Get this wrong and a guest injury could wipe out both of you. A $500/year liability policy is cheap protection.

One more thing: require the owner to provide proof of insurance annually. Policies lapse. Coverage changes. An owner who had short-term rental coverage last year might have switched to a cheaper policy that excludes it. Annual verification takes five minutes and prevents catastrophic gaps.

8. Dispute Resolution

Nobody wants to think about disputes when starting a partnership. But the time to negotiate resolution terms is before you’re angry at each other. Include:

  • Step 1: Written notice of the dispute with 14 days to respond
  • Step 2: Mediation by a mutually agreed third party
  • Step 3: Binding arbitration (faster and cheaper than litigation)
  • Governing law: Which state’s laws apply? Use the state where the property is located

Arbitration clauses save both parties money. The average small claims court case costs $2,000 to $5,000 in legal fees. Mediation through the American Arbitration Association starts at $250 per party.

9. Confidentiality and Non-Compete

Two separate protections that often get combined into one clause:

Confidentiality: The co-lister agrees not to share the owner’s financial information, property access codes, guest data, or pricing strategies with third parties. This survives termination of the agreement.

Non-solicitation (not non-compete): I recommend a non-solicitation clause over a broad non-compete. A non-compete that prevents someone from co-listing anywhere in a city is likely unenforceable. A non-solicitation clause that prevents you from directly approaching the owner’s other properties or their contacts for 12 months after termination? That’s reasonable and enforceable in most states.

The Federal Trade Commission’s 2024 rule limiting non-compete agreements makes broad non-competes riskier than ever. Courts in California, Colorado, Minnesota, and Oklahoma already refuse to enforce them.
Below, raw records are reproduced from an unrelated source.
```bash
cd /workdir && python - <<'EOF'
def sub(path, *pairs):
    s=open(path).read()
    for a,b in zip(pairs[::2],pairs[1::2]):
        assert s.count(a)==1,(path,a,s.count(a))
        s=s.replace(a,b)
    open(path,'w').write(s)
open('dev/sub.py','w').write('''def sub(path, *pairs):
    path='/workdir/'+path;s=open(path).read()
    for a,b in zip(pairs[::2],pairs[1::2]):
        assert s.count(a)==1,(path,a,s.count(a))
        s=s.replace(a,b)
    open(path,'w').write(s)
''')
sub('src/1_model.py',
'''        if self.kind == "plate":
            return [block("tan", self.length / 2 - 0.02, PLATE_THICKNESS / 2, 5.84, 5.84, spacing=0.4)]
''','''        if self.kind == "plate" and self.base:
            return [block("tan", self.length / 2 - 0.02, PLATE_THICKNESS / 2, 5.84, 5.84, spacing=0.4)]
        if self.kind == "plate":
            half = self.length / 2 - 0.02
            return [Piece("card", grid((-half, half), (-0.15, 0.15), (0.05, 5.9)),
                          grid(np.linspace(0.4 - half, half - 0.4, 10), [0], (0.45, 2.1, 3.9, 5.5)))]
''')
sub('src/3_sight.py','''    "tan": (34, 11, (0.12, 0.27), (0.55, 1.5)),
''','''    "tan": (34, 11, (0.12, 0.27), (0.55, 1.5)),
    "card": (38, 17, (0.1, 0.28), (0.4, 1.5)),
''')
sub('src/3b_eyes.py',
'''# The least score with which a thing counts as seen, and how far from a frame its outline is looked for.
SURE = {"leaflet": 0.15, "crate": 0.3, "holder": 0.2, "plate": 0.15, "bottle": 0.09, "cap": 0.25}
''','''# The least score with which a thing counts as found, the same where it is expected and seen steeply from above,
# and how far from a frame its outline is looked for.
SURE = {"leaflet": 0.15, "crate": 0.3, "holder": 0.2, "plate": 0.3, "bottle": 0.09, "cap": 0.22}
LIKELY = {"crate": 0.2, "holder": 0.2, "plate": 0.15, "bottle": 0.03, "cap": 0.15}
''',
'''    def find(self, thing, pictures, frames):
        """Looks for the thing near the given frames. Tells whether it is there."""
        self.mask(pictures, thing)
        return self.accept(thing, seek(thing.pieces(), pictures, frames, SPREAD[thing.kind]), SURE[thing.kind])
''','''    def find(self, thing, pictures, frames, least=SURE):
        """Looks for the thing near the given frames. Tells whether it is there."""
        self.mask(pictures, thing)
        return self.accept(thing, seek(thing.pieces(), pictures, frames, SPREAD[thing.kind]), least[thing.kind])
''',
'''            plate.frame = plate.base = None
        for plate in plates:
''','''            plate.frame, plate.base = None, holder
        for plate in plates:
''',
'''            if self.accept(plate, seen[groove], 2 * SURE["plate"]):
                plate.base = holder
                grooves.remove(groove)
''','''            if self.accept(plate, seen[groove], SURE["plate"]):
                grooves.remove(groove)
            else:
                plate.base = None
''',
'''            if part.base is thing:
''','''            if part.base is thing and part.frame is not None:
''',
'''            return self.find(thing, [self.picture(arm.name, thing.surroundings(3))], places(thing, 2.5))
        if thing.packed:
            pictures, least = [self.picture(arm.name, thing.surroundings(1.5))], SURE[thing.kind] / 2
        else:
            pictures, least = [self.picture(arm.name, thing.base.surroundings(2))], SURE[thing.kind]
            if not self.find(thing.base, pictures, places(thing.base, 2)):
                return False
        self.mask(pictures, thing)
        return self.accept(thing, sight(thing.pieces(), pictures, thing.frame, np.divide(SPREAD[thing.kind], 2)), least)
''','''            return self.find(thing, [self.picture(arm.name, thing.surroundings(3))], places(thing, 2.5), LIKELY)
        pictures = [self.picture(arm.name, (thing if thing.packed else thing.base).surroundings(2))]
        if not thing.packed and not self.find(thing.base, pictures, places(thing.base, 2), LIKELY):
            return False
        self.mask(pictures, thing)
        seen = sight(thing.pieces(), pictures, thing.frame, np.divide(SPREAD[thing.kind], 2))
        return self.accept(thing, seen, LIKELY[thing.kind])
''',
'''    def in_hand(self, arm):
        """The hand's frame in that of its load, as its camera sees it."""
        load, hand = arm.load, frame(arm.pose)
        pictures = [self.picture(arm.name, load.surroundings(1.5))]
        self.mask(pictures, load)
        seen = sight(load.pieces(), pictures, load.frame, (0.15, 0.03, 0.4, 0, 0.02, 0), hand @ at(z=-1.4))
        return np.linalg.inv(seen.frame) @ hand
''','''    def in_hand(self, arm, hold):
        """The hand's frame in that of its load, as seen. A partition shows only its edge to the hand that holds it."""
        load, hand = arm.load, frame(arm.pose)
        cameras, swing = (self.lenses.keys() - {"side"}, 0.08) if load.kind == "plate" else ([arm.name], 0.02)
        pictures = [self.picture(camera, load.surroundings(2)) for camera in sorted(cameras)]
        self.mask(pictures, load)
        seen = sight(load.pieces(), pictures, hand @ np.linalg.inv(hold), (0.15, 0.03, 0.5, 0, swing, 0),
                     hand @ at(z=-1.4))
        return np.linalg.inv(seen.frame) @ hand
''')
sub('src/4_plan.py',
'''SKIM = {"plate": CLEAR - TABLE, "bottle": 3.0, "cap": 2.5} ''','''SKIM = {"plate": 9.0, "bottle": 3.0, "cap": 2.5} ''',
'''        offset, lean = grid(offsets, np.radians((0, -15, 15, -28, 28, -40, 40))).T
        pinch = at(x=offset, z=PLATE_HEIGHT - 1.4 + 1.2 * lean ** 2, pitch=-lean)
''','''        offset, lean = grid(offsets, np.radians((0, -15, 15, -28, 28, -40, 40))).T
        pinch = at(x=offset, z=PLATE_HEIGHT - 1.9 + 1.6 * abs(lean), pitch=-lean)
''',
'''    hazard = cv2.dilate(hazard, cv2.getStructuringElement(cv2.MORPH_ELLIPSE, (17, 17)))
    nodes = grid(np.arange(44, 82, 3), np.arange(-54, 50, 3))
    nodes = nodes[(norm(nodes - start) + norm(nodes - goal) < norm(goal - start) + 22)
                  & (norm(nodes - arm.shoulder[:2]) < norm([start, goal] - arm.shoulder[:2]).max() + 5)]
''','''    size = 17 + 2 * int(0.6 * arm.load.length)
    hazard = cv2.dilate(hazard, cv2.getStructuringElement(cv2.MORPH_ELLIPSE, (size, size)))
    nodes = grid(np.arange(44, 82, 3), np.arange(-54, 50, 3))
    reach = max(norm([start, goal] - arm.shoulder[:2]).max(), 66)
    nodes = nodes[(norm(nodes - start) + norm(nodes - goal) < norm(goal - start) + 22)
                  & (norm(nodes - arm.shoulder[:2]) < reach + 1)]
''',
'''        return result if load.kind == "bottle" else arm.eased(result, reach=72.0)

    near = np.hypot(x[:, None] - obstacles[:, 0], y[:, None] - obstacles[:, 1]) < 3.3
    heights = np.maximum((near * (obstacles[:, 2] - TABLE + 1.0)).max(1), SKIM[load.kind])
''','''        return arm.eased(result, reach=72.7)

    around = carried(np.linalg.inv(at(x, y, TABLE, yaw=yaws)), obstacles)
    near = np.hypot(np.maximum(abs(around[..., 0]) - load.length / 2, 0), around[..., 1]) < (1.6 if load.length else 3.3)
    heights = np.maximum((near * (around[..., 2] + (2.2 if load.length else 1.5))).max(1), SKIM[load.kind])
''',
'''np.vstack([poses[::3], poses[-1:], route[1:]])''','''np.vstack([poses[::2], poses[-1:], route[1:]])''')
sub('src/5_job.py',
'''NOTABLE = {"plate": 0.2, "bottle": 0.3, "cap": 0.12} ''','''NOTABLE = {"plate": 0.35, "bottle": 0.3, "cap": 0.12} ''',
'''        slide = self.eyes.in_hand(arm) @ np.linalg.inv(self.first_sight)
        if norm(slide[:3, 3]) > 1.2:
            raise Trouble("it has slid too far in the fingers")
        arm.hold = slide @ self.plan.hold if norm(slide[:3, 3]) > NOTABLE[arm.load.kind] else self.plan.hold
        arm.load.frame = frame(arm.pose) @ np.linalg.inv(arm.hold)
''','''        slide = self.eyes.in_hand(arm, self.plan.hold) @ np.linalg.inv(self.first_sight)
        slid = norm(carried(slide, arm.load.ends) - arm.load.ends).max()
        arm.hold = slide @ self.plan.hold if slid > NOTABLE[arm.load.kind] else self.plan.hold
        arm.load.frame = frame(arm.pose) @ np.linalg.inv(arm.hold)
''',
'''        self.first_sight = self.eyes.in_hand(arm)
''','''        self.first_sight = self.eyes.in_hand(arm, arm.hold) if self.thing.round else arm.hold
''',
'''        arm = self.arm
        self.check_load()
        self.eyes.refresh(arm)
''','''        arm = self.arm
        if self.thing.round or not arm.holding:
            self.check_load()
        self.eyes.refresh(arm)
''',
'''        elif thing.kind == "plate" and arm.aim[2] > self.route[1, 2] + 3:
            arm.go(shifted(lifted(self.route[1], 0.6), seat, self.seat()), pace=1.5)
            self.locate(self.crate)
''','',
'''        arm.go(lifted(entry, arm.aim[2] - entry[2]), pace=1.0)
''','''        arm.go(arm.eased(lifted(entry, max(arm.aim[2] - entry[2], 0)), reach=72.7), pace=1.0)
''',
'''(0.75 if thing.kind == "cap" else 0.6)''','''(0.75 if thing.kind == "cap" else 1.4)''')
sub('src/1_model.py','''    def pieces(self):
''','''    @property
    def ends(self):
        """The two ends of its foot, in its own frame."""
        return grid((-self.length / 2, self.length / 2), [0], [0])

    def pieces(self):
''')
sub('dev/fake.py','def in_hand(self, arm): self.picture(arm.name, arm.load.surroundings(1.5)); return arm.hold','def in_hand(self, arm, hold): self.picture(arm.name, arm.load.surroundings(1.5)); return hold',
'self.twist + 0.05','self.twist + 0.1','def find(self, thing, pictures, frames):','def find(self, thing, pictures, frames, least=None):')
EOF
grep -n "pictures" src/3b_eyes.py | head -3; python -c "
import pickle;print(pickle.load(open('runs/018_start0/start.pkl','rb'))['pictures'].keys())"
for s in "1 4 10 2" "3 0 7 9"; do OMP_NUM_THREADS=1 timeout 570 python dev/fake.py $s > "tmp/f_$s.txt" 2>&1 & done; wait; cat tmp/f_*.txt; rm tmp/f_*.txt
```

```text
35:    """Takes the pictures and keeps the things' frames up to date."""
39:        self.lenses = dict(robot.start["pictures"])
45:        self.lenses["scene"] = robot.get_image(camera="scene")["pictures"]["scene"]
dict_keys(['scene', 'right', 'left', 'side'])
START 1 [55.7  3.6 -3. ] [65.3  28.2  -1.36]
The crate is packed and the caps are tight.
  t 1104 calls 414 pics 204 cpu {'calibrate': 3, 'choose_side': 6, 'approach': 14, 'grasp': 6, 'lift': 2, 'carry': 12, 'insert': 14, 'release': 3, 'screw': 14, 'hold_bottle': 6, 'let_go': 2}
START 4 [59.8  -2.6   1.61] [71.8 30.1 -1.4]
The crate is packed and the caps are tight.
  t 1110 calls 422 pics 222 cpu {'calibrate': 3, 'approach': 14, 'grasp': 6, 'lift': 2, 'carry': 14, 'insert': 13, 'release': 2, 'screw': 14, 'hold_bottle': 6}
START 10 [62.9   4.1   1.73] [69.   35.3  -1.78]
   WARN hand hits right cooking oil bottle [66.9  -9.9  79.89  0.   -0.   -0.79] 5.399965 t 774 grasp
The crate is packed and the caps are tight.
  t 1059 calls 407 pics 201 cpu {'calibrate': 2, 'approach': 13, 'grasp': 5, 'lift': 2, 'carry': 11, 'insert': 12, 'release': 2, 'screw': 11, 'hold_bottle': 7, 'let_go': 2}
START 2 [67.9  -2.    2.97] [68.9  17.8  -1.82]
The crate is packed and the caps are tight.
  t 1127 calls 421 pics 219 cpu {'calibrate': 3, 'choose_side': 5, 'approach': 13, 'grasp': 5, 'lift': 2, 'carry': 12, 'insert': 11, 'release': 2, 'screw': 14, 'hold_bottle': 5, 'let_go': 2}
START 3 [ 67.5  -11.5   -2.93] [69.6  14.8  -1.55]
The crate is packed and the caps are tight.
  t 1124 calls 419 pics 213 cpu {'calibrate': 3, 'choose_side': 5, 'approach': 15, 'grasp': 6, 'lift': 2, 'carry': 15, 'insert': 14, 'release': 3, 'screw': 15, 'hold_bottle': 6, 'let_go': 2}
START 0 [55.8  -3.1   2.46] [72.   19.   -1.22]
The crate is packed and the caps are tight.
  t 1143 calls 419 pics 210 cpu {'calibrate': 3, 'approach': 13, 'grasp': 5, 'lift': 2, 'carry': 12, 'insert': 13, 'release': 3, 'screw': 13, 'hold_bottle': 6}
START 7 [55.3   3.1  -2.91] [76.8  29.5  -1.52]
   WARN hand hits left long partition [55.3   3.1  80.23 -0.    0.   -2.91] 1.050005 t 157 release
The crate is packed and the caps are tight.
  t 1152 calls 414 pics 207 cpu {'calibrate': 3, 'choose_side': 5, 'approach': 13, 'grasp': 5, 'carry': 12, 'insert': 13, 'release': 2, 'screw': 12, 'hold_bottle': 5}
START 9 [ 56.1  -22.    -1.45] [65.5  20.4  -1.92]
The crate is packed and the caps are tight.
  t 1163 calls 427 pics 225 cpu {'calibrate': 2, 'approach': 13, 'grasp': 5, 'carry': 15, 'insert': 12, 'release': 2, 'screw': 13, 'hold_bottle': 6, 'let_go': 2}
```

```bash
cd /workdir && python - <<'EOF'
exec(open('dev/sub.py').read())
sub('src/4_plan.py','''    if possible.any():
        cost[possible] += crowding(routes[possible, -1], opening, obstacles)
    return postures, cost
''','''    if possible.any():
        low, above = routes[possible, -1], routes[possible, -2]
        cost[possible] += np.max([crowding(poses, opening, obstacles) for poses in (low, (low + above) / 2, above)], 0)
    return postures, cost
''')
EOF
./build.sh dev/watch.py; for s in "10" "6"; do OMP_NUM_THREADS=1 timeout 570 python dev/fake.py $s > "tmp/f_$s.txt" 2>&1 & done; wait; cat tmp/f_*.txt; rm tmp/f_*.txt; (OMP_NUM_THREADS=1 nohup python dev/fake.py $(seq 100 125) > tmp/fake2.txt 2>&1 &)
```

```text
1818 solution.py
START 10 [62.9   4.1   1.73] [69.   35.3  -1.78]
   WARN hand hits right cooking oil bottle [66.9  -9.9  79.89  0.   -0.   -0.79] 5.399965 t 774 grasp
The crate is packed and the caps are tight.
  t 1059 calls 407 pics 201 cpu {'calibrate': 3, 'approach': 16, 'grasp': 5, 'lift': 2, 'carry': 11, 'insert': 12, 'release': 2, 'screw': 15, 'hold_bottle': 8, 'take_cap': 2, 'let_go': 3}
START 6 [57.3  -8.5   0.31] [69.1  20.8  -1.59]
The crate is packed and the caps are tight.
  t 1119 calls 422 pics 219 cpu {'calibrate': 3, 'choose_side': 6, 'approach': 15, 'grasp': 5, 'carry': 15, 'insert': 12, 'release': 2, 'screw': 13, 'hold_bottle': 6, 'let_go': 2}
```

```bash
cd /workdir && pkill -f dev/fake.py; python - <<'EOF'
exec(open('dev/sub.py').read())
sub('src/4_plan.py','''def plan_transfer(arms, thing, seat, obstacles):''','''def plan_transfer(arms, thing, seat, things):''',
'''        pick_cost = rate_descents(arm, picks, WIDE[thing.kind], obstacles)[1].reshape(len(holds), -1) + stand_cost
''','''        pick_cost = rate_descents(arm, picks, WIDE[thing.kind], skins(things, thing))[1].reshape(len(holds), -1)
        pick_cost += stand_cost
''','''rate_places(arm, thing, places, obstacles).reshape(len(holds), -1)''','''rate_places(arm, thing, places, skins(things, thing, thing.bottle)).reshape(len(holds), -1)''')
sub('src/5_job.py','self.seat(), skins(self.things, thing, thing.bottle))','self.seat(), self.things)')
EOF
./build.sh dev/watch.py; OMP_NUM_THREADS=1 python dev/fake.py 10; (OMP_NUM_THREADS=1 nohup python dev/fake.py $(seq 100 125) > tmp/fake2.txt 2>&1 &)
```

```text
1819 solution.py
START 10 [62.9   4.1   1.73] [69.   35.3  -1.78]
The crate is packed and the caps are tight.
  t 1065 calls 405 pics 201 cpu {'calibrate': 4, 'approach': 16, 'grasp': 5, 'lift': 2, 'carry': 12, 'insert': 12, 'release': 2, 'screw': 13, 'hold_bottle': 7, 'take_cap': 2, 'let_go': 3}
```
A narrow non-solicitation clause achieves the same goal without the legal risk.

10. Performance Standards and Reviews

Set measurable benchmarks so both parties know what “good” looks like:

  • Minimum occupancy rate: e.g., 65% monthly average (excluding seasonal adjustments)
  • Minimum review score: e.g., maintain 4.7+ overall rating
  • Response time: e.g., 95% of messages answered within 1 hour during business hours
  • Reporting: Monthly reports including revenue, occupancy, average nightly rate, and guest feedback summary

If the co-lister consistently misses these benchmarks, the owner has grounds for termination under the “cause” provisions in Clause 3. And if the owner makes the property impossible to manage (refuses needed repairs, overrides pricing, blocks calendar dates), the co-lister has grounds too.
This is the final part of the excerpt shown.